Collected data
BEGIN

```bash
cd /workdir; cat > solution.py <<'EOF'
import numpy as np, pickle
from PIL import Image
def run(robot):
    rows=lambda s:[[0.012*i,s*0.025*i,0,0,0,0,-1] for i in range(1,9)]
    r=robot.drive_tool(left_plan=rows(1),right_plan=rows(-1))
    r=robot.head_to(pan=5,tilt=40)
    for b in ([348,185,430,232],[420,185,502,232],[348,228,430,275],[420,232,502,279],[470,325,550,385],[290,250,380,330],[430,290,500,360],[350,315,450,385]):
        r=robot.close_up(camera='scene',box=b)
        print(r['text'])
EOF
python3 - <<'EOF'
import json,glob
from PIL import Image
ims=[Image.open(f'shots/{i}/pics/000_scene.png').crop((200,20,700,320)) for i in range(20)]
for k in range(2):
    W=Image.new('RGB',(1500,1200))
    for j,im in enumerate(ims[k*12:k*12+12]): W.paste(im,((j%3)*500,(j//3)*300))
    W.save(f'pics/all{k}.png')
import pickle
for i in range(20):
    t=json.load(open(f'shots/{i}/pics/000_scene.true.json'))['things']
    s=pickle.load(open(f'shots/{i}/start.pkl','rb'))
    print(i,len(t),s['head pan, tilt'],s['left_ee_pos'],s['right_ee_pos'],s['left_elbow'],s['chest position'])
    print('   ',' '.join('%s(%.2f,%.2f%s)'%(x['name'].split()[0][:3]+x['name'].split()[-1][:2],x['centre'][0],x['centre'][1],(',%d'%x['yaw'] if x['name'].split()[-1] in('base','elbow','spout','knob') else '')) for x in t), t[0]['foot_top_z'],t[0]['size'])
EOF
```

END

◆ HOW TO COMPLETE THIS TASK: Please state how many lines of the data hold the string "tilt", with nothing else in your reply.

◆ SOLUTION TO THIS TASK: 2